The resolution, initially revealed on April 13, follows recommendations from U.S. Defense Secretary Robert Gates to appropriate at least $540 billion for fiscal year 2011 for the U.S. military to successfully carry out its missions, maintain readiness and prepare for the future. The association agreed with secretary Gates’ budget, but AIA CEO Marion Blakey expressed disappointment with Congress’ adapted long-term outlook in the April resolution, which was substantially below the U.S. Department of Defense’s initial proposal.
“Indiscriminate cuts inevitably will fall disproportionately on R&D and procurement, increasing the risk that the war fighter will not get the best equipment that America can provide,” Blakey said in an AIA statement. “As the President reviews our current military missions with DOD and the Joint Chiefs, we hope that they realize the potential long-term danger that more defense cuts will cause to both our nation’s national security and shrinking defense industrial base.”
While the congressional resolution follows negotiations between the White House and the budget-conscious House of Representative, the adapted budget puts the Obama administration at odds with its own plans outlined by Gates in March. The Obama administration now seeks $400 billion in additional defense cuts between now and fiscal year 2023 – an average of over $33 billion per year. Cuts will go into effect only after a review of the Pentagon’s current mission operations are conducted in conjunction the U.S. Joint Chiefs of Staff.
“The president made special note of Gates’ efficiency initiative. While the contractor community supports that initiative to reduce the number of requirements and procedures that are either duplicative or provide little added value, the initiative bears the potential to have a far wider impact and may be a double-edged sword,” said Blakey. “Without the ability to make a reasonable return on investment, contractors will refocus on more profitable commercial businesses, which will in turn reduce competition for programs and increase costs to the federal buyer. Worst of all, the technological advantage that has made our U.S. military the best equipped in the world may be threatened.”

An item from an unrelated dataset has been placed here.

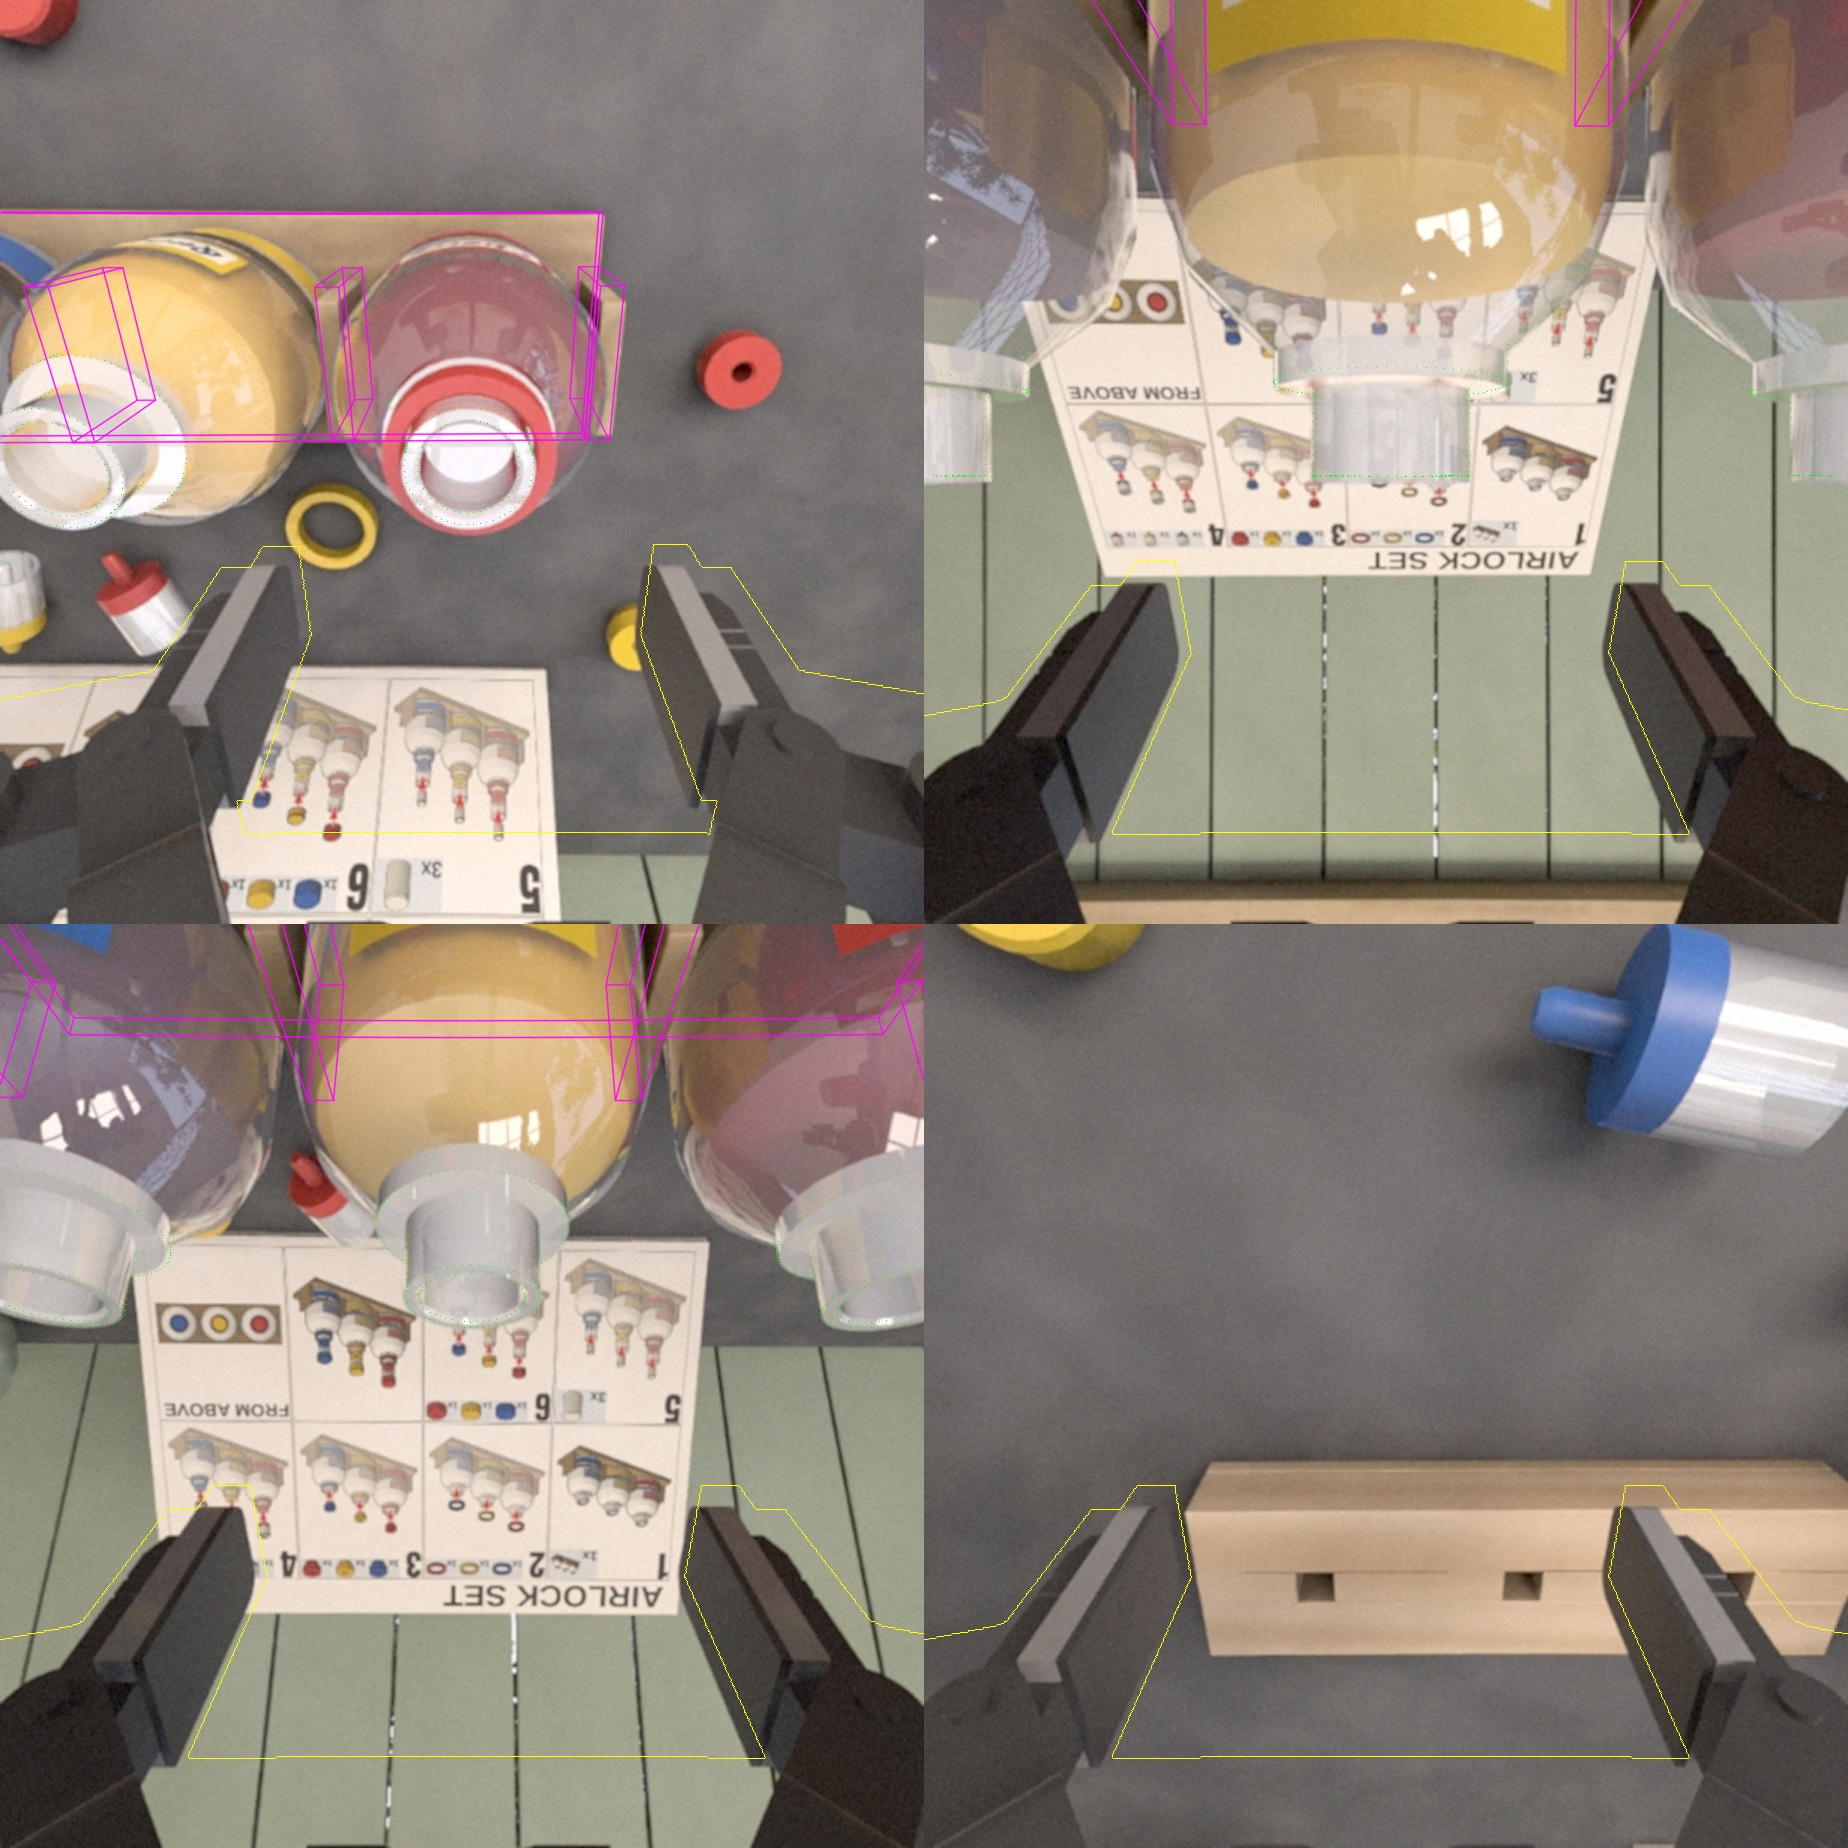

The congressional resolution also reduced U.S. Federal Aviation Administration (FAA) accounts for facilities, equipment, research, engineering and development, which are responsible for the FAA’s acquisition of next-generation technology. The AIA said it would be “heavily engaged” with congressional appropriations committees and the FAA on the implications of these reductions.
“NextGen implementation is at a critical juncture, and a majority of Americans favor investment in our nation’s airspace infrastructure,” said Blakey. “AIA hopes the president will keep this in mind as he reviews our current military missions with DOD and the Joint Chiefs. In the meantime, AIA’s Legislative Affairs team will continue to reach out to freshmen, committee and caucus leaders and the administration to ensure our elected leaders understand the importance of our industry to U.S. national security and economic vitality.